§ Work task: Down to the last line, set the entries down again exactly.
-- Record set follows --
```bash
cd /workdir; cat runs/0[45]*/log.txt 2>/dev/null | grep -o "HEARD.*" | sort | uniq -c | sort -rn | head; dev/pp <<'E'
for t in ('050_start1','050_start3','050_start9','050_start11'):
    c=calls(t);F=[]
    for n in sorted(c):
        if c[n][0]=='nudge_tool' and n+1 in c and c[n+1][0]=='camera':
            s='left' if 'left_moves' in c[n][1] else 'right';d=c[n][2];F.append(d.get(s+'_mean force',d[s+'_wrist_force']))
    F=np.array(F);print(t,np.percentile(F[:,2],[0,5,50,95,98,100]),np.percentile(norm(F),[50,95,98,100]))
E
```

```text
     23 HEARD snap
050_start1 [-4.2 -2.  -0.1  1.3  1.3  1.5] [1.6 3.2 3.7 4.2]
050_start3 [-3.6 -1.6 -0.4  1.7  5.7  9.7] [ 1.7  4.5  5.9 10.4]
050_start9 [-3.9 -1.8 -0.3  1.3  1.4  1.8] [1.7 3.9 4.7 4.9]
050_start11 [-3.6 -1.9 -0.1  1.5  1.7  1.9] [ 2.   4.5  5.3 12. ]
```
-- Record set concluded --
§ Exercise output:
```bash
cd /workdir; cat runs/0[45]*/log.txt 2>/dev/null | grep -o "HEARD.*" | sort | uniq -c | sort -rn | head; dev/pp <<'E'
for t in ('050_start1','050_start3','050_start9','050_start11'):
    c=calls(t);F=[]
    for n in sorted(c):
        if c[n][0]=='nudge_tool' and n+1 in c and c[n+1][0]=='camera':
            s='left' if 'left_moves' in c[n][1] else 'right';d=c[n][2];F.append(d.get(s+'_mean force',d[s+'_wrist_force']))
    F=np.array(F);print(t,np.percentile(F[:,2],[0,5,50,95,98,100]),np.percentile(norm(F),[50,95,98,100]))
E
```

```text
     23 HEARD snap
050_start1 [-4.2 -2.  -0.1  1.3  1.3  1.5] [1.6 3.2 3.7 4.2]
050_start3 [-3.6 -1.6 -0.4  1.7  5.7  9.7] [ 1.7  4.5  5.9 10.4]
050_start9 [-3.9 -1.8 -0.3  1.3  1.4  1.8] [1.7 3.9 4.7 4.9]
050_start11 [-3.6 -1.9 -0.1  1.5  1.7  1.9] [ 2.   4.5  5.3 12. ]
```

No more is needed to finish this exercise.